Pericarditis & Cardiac Tamponade Nursing Care

Pericarditis is usually a painful nuisance with a giveaway sign — chest pain that eases when the patient leans forward. The danger is when fluid collects and compresses the heart: cardiac tamponade, a recognize-it-now emergency.

8 min read · Cardiac

Educational use only. Cardiac tamponade is a life-threatening emergency requiring immediate provider involvement. Management decisions follow provider orders and facility protocols. This material supports nursing education and exam review. It is not medical advice and is not a substitute for clinical judgment, institutional policy, or medical direction.
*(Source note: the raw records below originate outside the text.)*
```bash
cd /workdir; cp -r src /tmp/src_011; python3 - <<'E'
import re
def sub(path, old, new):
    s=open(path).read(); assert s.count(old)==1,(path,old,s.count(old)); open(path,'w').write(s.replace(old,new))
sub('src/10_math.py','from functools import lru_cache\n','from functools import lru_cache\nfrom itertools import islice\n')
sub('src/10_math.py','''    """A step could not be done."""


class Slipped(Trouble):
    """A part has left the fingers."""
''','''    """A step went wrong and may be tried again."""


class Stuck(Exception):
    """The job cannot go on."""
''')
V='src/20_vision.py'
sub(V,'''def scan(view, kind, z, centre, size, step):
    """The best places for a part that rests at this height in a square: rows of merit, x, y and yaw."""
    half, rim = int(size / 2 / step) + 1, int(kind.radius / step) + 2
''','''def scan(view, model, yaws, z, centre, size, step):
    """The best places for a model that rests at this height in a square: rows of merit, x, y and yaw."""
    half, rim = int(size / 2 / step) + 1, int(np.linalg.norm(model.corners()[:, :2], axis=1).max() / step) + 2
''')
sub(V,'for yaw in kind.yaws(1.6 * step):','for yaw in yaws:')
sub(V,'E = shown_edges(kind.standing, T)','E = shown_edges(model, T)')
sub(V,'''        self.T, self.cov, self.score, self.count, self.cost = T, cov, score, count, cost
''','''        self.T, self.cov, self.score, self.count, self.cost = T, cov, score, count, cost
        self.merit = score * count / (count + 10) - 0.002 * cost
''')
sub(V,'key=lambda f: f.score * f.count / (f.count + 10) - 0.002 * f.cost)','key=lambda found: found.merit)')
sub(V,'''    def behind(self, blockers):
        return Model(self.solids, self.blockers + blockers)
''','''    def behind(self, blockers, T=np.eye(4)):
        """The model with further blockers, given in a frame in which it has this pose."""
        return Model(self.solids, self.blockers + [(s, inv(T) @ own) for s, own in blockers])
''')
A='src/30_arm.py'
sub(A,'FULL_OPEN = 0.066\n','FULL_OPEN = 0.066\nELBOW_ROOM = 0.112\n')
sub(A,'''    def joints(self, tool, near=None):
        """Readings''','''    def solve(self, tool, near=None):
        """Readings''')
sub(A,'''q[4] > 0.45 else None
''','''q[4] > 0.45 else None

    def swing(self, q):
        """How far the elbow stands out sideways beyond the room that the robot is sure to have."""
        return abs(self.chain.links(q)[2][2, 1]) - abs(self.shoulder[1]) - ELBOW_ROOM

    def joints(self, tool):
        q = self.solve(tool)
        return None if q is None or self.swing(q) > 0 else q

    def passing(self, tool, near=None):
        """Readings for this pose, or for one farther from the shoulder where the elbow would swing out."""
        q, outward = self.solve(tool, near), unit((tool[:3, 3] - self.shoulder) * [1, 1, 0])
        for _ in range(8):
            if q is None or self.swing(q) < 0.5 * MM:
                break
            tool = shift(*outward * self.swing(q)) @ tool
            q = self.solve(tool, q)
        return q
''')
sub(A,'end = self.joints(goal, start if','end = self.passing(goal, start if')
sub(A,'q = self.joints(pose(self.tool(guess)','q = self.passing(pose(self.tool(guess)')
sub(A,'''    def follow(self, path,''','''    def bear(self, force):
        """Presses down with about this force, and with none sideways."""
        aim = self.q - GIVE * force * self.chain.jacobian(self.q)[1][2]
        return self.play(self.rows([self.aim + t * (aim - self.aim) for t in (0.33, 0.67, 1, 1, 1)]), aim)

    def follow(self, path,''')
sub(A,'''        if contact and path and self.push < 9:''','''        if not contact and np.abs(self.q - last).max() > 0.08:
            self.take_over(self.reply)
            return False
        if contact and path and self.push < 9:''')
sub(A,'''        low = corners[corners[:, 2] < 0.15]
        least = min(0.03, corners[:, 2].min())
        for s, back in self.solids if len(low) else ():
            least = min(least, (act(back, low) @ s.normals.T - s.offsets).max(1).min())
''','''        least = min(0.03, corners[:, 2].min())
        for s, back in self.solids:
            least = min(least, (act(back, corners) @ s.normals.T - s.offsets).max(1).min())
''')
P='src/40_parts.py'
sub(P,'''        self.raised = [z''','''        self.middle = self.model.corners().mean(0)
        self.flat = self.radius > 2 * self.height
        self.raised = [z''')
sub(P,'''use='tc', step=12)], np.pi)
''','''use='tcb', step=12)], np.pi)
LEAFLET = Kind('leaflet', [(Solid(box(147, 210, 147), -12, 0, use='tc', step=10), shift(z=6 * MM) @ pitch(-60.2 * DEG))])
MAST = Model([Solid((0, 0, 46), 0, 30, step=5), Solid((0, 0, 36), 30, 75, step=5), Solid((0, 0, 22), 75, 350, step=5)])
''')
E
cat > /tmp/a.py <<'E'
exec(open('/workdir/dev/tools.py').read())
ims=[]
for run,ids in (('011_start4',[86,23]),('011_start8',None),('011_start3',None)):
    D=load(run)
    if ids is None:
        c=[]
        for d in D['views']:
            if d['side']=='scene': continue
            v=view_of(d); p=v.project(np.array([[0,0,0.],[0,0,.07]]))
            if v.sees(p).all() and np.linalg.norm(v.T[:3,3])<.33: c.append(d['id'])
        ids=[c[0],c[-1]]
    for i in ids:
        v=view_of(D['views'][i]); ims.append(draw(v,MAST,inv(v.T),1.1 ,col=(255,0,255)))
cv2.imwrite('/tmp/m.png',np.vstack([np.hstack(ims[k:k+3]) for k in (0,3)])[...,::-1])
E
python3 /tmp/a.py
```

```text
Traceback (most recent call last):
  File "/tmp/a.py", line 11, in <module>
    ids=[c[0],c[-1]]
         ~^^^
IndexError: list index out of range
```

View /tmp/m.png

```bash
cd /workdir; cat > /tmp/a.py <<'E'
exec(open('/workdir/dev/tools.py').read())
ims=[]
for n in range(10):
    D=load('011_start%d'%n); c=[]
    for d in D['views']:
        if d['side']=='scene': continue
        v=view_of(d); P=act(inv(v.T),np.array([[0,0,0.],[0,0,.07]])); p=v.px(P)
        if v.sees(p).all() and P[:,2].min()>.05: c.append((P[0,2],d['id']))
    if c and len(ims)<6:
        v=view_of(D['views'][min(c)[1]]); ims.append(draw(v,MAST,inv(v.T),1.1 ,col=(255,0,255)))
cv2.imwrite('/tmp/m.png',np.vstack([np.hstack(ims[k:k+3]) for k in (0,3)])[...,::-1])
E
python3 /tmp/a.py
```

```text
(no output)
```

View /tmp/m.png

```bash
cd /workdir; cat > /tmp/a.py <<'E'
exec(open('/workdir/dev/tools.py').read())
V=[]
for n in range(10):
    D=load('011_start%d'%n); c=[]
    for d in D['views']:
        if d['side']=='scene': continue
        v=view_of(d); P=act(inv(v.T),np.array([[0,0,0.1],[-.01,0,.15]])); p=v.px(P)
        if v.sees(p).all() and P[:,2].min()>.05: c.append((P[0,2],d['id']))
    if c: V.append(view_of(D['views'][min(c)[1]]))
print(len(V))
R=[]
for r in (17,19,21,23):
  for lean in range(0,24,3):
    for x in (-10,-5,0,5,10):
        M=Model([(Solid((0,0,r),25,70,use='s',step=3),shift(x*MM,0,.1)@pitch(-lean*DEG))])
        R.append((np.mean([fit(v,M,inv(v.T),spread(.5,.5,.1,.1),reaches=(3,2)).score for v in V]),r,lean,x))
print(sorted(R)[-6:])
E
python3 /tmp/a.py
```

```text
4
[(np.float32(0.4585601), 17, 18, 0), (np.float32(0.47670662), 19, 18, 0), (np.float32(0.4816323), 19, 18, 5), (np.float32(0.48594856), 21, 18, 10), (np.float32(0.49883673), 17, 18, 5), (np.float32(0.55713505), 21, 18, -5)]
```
Always follow facility protocols and current provider orders.

Overview

Pericarditis is inflammation of the pericardial sac — most often viral/idiopathic, but also from MI (Dressler’s), uremia, autoimmune disease, cancer, or after cardiac surgery. It causes sharp, pleuritic chest pain and a friction rub. The feared progression is a pericardial effusion — fluid in the sac — that, if it accumulates fast enough, compresses the heart so it can’t fill: cardiac tamponade. Tamponade drops cardiac output and is rapidly fatal without drainage (pericardiocentesis).

Key Concepts

Pericarditis — the positional pain

The hallmark: pleuritic chest pain that worsens lying flat and on inspiration, and is relieved by sitting up and leaning forward. On exam, a pericardial friction rub (scratchy, best heard leaning forward). The ECG shows diffuse (widespread) ST elevation and PR depression — distinguishing it from the localized ST elevation of STEMI.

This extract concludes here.